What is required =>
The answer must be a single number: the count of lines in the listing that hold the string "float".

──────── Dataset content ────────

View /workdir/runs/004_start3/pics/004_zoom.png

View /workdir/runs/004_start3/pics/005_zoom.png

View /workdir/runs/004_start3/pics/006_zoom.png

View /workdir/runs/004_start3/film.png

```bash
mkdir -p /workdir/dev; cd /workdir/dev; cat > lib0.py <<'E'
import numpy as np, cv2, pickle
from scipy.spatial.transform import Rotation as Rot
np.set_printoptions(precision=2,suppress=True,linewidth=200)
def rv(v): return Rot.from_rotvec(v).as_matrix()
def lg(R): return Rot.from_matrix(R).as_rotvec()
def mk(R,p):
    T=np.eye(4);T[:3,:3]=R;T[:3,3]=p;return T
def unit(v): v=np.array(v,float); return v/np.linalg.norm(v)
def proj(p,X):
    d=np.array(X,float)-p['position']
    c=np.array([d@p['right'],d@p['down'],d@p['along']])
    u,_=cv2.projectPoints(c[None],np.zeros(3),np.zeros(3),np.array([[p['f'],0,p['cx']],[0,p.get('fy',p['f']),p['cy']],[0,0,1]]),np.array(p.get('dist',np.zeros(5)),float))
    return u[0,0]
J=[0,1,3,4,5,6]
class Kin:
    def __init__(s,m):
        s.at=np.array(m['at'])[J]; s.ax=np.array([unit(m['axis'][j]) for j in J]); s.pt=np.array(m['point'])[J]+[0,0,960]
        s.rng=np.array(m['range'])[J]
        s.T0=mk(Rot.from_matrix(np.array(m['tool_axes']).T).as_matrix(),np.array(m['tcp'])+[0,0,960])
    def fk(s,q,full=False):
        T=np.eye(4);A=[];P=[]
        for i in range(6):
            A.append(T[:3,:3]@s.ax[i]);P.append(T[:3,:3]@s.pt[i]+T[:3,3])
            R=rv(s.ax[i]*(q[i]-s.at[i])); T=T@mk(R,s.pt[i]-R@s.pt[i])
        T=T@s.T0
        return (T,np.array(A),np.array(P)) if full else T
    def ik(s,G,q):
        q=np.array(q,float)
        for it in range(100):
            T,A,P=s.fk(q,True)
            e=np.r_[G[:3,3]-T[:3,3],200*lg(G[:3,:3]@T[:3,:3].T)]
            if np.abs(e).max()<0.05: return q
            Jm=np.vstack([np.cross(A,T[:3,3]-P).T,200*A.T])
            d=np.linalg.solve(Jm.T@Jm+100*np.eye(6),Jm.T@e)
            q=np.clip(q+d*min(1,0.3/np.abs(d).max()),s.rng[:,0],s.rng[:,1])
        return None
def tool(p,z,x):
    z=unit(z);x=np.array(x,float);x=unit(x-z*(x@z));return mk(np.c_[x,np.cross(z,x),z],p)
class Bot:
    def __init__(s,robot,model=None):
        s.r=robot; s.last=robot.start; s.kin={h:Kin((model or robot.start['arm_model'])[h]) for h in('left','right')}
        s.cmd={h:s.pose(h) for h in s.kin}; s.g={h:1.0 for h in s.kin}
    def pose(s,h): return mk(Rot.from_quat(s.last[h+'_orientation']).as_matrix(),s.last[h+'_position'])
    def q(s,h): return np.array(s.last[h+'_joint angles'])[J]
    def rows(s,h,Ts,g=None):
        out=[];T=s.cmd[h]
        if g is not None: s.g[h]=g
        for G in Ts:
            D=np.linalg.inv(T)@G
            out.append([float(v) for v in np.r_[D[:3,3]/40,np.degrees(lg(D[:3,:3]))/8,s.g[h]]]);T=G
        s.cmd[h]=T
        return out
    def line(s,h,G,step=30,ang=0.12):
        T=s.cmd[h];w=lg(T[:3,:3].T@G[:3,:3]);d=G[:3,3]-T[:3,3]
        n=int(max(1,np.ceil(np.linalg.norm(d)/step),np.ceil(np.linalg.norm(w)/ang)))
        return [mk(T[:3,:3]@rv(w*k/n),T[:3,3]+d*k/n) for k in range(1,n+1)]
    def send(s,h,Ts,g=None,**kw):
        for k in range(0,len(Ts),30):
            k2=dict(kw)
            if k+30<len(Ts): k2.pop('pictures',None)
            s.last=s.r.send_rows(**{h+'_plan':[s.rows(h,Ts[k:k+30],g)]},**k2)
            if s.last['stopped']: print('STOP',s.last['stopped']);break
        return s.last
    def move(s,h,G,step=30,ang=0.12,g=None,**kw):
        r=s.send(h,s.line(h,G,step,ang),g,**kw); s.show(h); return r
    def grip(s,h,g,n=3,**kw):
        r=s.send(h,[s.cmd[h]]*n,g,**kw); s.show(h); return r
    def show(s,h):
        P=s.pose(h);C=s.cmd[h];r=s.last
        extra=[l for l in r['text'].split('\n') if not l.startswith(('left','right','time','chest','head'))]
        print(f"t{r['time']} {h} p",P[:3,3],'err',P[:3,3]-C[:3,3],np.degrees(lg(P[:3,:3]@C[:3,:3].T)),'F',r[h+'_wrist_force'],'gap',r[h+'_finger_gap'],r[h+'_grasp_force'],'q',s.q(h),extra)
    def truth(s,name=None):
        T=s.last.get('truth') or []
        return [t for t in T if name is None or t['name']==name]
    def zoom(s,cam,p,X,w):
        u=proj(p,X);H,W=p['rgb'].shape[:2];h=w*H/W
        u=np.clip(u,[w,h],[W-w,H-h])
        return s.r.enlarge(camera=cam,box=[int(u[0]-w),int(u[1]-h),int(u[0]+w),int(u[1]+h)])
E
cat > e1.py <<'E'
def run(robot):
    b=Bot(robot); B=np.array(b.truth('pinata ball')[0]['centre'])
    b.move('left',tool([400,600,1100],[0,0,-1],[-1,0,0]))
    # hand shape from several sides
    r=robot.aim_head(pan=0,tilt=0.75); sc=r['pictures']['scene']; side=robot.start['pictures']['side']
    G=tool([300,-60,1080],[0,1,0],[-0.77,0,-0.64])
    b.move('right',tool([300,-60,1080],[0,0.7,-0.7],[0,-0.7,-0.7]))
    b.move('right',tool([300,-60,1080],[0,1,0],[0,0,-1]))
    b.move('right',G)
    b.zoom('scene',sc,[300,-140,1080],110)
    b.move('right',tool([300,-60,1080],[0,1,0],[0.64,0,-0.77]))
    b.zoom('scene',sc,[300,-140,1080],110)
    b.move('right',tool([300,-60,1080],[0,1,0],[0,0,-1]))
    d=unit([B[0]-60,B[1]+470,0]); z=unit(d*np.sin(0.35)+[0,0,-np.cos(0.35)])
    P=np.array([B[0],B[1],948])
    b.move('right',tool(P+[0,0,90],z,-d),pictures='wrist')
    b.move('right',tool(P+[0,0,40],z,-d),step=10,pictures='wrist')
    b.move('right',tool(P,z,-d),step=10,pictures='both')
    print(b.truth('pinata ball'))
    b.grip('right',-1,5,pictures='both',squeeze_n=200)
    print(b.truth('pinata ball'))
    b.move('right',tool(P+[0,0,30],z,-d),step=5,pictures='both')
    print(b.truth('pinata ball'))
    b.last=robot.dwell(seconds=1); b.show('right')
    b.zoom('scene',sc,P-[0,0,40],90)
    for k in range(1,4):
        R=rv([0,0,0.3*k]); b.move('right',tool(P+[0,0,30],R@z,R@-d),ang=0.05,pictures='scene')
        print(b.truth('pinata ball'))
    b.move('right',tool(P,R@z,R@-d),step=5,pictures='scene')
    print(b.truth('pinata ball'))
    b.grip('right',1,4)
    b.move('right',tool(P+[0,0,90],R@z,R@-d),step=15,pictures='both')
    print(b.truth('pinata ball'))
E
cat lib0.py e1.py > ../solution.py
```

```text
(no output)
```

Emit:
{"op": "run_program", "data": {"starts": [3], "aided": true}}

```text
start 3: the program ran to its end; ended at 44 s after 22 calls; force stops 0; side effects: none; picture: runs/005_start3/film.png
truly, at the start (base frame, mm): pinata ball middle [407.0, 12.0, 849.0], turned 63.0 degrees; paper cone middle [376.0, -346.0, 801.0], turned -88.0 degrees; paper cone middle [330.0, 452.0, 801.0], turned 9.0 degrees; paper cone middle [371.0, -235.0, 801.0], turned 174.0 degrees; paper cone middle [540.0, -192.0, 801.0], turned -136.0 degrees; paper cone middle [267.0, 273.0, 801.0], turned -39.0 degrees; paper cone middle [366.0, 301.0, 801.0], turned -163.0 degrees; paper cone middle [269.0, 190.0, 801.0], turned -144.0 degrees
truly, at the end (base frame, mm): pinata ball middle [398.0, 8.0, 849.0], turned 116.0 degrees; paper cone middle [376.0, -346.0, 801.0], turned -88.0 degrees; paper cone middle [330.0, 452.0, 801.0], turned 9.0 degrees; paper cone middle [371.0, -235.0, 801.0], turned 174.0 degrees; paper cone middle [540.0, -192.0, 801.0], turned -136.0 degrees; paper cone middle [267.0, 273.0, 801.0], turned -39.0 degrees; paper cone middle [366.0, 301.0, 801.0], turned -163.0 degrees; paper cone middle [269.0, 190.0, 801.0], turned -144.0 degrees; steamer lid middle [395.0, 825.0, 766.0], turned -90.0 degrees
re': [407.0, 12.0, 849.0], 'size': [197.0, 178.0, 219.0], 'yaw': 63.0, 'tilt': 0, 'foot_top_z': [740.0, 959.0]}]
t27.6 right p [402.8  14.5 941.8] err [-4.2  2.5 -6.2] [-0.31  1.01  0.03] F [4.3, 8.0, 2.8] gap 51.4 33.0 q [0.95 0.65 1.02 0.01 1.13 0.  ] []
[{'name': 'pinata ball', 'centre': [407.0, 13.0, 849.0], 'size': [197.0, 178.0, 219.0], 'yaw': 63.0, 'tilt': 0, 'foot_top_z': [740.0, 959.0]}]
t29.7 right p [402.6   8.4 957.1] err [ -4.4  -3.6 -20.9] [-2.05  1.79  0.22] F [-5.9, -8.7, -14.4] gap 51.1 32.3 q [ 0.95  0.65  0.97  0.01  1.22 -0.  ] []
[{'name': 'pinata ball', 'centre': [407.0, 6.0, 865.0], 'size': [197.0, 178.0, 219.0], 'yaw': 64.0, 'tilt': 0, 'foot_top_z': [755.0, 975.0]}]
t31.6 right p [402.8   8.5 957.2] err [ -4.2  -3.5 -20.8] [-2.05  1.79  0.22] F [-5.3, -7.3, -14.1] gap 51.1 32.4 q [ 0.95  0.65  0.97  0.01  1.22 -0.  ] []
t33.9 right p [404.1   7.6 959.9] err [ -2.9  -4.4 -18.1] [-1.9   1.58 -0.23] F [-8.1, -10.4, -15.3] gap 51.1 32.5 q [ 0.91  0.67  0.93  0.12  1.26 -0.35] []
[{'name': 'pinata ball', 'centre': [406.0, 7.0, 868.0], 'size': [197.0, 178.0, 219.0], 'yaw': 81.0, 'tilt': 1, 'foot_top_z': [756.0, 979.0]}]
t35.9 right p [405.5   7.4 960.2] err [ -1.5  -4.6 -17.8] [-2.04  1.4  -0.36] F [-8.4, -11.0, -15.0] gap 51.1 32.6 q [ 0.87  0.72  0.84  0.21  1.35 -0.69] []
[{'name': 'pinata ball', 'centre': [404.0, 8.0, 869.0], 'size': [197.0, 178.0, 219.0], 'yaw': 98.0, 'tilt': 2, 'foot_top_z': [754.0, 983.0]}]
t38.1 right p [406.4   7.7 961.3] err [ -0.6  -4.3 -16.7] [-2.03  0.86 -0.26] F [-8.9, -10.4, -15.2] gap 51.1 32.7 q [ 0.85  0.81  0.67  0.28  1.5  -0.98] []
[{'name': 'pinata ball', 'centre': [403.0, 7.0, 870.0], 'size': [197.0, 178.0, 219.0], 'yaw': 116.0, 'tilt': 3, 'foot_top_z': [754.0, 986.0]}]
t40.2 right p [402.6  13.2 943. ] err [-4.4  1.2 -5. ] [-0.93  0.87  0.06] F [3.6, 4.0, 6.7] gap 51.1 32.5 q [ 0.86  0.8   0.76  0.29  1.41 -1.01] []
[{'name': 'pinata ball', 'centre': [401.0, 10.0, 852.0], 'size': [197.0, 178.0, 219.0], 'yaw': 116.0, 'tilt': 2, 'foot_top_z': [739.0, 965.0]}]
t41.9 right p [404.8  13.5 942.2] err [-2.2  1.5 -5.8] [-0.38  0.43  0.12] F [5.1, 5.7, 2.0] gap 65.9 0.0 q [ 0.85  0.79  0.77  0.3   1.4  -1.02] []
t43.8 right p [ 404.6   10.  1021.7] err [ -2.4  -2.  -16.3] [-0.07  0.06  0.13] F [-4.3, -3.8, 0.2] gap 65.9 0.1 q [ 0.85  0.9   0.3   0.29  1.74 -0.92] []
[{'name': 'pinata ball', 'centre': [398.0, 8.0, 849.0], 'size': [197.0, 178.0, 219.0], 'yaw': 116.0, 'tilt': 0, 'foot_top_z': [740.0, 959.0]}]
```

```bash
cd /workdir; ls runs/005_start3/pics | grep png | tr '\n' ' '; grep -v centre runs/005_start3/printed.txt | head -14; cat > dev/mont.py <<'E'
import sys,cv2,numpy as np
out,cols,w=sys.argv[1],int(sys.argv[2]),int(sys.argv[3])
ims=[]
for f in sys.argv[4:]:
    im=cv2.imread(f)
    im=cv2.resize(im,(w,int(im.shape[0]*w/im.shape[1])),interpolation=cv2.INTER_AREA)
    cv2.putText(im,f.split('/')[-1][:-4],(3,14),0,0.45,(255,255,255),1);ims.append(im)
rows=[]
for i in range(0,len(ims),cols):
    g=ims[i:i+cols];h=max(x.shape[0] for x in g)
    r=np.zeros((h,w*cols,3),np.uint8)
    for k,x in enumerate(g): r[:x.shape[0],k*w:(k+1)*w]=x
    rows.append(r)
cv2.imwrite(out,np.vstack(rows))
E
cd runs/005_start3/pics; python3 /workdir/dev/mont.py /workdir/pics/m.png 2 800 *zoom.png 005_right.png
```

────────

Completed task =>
6